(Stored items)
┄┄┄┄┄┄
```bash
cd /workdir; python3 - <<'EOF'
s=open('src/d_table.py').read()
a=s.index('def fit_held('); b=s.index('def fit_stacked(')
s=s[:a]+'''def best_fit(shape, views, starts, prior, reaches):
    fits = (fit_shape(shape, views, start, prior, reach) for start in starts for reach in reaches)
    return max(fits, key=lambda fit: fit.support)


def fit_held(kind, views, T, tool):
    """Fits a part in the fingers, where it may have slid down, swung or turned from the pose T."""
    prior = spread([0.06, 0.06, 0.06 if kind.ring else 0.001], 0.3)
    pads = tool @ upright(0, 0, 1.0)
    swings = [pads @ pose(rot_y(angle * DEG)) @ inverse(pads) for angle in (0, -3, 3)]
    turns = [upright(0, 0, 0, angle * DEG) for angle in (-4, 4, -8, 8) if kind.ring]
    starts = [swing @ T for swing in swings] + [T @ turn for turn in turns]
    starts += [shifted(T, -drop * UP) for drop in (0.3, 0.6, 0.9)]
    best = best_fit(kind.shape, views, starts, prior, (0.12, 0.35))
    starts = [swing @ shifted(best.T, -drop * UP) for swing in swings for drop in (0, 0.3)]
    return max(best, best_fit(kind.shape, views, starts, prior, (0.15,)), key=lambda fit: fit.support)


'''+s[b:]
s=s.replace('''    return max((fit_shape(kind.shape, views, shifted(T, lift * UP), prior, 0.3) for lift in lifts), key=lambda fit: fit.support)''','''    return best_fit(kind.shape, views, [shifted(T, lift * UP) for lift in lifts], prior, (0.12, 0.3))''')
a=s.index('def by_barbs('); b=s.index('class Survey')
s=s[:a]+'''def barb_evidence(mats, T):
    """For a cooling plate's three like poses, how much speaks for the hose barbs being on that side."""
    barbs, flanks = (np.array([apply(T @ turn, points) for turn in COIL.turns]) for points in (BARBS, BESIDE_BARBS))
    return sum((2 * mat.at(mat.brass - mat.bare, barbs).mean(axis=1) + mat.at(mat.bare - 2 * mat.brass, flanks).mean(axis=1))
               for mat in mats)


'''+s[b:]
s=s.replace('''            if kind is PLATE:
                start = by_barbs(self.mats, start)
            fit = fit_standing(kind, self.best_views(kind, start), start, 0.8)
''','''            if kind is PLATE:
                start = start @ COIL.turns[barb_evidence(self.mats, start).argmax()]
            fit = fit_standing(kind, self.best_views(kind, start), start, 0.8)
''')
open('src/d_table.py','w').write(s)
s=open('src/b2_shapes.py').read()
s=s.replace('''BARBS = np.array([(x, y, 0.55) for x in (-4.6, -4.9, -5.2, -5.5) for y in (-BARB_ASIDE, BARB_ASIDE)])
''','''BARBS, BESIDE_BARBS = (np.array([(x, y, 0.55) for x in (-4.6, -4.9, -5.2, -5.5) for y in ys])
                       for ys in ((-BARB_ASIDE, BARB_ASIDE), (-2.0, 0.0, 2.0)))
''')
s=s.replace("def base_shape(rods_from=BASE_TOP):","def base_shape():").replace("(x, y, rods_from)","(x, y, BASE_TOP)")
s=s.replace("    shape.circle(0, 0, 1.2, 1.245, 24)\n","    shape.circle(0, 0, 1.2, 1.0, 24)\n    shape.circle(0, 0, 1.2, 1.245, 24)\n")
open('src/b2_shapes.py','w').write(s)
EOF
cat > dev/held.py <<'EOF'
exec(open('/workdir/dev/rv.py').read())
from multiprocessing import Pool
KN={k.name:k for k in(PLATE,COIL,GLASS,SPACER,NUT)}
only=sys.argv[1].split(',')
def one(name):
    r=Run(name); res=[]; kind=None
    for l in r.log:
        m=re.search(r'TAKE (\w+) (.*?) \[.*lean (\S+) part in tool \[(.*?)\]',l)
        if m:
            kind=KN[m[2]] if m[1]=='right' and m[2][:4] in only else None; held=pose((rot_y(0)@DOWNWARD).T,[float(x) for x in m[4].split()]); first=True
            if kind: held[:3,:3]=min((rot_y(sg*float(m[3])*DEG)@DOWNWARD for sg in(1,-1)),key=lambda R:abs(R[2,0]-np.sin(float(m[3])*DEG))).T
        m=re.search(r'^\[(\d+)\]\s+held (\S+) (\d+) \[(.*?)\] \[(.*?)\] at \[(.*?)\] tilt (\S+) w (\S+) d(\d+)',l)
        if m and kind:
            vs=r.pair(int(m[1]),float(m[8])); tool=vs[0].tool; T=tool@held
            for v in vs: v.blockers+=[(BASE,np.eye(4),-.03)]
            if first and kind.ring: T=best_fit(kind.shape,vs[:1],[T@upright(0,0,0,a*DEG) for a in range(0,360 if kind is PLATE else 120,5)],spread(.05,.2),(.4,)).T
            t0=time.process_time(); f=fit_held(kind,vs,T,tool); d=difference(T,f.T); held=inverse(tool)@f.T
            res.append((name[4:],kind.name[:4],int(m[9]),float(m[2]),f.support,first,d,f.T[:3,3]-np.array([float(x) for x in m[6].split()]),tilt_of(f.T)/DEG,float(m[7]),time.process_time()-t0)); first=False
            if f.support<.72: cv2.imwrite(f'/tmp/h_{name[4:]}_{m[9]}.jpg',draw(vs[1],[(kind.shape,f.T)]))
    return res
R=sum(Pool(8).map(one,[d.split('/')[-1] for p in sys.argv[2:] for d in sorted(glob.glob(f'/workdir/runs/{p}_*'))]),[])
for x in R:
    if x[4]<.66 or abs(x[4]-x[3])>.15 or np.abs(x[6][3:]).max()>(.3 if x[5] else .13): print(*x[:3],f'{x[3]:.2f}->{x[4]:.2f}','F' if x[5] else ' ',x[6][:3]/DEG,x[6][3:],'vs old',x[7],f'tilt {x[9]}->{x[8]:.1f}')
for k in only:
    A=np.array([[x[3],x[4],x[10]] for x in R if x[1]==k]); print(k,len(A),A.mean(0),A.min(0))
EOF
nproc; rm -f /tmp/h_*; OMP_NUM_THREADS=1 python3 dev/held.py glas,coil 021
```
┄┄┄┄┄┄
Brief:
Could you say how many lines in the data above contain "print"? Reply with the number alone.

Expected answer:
2